Proteasome isoforms overall share a common substrate cleavage-site usage with specific differences. The correlation between the SCSs of the synthetic substrates gp100^201–230 (pink circles), gp100^35–53 (blue circles), MBP^102–129 (green circles), and MOG^172–202 (black circles) generated in in vitro digestion kinetics by human 20S s-, i-, or t-proteasomes is shown.
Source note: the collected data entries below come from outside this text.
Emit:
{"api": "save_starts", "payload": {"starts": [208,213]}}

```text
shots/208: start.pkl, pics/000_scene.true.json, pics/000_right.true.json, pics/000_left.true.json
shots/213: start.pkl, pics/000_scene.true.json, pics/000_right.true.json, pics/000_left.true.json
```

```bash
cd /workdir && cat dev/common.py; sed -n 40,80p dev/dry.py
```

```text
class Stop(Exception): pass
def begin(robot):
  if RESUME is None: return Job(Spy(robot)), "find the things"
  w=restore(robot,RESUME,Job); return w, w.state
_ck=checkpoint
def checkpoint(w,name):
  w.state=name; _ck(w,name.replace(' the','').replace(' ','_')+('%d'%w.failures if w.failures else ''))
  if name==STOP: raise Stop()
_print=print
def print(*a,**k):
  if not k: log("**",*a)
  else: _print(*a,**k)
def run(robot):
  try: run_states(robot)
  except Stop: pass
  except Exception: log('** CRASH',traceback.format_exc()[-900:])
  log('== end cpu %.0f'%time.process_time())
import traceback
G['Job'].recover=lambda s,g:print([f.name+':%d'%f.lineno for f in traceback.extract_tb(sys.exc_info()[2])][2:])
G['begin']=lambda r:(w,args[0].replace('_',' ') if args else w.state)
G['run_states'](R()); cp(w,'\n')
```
The SCSs are compared in proteasomes pairwise. The computed Pearson's correlation coefficients and the tests for significance of these correlations are reported. Nonsignificant correlations are marked in bold and depict SCSs that differ between the pair of compared 20S proteasome types. The substrate cleavage-sites which the use of is more remarkably varied between 20S proteasome isoforms are labeled.

Figure 7.

Proteasome isoforms generate MBP epitopes with different kinetics. The degradation kinetics of the synthetic substrates MBP_102–129 by 20S s-, i-, and t-proteasomes and the generation kinetics of the epitopes MBP_111–119 and MBP_107–115 are shown. The mean of two to four independent experiments (error bars are the S.D.) measured in duplicate is shown. Quantitative analyses are done by applying QME to the MS measurements.